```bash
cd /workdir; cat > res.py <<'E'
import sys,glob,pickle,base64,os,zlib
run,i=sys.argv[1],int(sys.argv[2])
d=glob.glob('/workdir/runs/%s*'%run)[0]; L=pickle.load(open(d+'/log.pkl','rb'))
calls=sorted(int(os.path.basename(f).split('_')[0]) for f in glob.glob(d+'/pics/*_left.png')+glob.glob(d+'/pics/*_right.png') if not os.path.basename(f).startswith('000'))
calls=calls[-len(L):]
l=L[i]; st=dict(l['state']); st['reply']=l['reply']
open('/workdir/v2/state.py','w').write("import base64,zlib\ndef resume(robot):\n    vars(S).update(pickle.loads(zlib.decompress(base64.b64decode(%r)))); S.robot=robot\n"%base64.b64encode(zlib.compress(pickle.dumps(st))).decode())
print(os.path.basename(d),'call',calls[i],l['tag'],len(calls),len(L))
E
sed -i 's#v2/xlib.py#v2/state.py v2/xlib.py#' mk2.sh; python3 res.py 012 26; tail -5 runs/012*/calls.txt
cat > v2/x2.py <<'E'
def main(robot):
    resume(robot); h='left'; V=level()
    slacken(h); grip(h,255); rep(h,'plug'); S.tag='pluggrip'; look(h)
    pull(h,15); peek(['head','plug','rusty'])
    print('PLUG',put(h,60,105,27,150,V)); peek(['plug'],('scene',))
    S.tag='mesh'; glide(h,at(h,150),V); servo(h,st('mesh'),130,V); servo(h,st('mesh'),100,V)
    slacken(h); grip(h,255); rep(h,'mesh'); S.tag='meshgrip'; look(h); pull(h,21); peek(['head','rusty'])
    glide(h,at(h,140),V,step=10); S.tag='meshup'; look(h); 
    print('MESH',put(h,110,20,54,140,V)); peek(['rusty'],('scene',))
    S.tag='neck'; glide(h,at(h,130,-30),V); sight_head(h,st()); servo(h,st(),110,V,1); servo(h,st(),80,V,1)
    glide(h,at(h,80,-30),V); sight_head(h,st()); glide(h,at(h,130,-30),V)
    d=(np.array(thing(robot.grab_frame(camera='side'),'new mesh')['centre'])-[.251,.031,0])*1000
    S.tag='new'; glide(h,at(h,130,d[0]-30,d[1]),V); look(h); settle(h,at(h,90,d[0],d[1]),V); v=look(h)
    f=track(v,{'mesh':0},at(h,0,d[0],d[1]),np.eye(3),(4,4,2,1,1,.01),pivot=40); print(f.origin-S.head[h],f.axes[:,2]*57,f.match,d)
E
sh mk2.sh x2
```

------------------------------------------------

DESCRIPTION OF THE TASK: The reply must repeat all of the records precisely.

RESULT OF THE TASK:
```bash
cd /workdir; cat > res.py <<'E'
import sys,glob,pickle,base64,os,zlib
run,i=sys.argv[1],int(sys.argv[2])
d=glob.glob('/workdir/runs/%s*'%run)[0]; L=pickle.load(open(d+'/log.pkl','rb'))
calls=sorted(int(os.path.basename(f).split('_')[0]) for f in glob.glob(d+'/pics/*_left.png')+glob.glob(d+'/pics/*_right.png') if not os.path.basename(f).startswith('000'))
calls=calls[-len(L):]
l=L[i]; st=dict(l['state']); st['reply']=l['reply']
open('/workdir/v2/state.py','w').write("import base64,zlib\ndef resume(robot):\n    vars(S).update(pickle.loads(zlib.decompress(base64.b64decode(%r)))); S.robot=robot\n"%base64.b64encode(zlib.compress(pickle.dumps(st))).decode())
print(os.path.basename(d),'call',calls[i],l['tag'],len(calls),len(L))
E
sed -i 's#v2/xlib.py#v2/state.py v2/xlib.py#' mk2.sh; python3 res.py 012 26; tail -5 runs/012*/calls.txt
cat > v2/x2.py <<'E'
def main(robot):
    resume(robot); h='left'; V=level()
    slacken(h); grip(h,255); rep(h,'plug'); S.tag='pluggrip'; look(h)
    pull(h,15); peek(['head','plug','rusty'])
    print('PLUG',put(h,60,105,27,150,V)); peek(['plug'],('scene',))
    S.tag='mesh'; glide(h,at(h,150),V); servo(h,st('mesh'),130,V); servo(h,st('mesh'),100,V)
    slacken(h); grip(h,255); rep(h,'mesh'); S.tag='meshgrip'; look(h); pull(h,21); peek(['head','rusty'])
    glide(h,at(h,140),V,step=10); S.tag='meshup'; look(h); 
    print('MESH',put(h,110,20,54,140,V)); peek(['rusty'],('scene',))
    S.tag='neck'; glide(h,at(h,130,-30),V); sight_head(h,st()); servo(h,st(),110,V,1); servo(h,st(),80,V,1)
    glide(h,at(h,80,-30),V); sight_head(h,st()); glide(h,at(h,130,-30),V)
    d=(np.array(thing(robot.grab_frame(camera='side'),'new mesh')['centre'])-[.251,.031,0])*1000
    S.tag='new'; glide(h,at(h,130,d[0]-30,d[1]),V); look(h); settle(h,at(h,90,d[0],d[1]),V); v=look(h)
    f=track(v,{'mesh':0},at(h,0,d[0],d[1]),np.eye(3),(4,4,2,1,1,.01),pivot=40); print(f.origin-S.head[h],f.axes[:,2]*57,f.match,d)
E
sh mk2.sh x2
```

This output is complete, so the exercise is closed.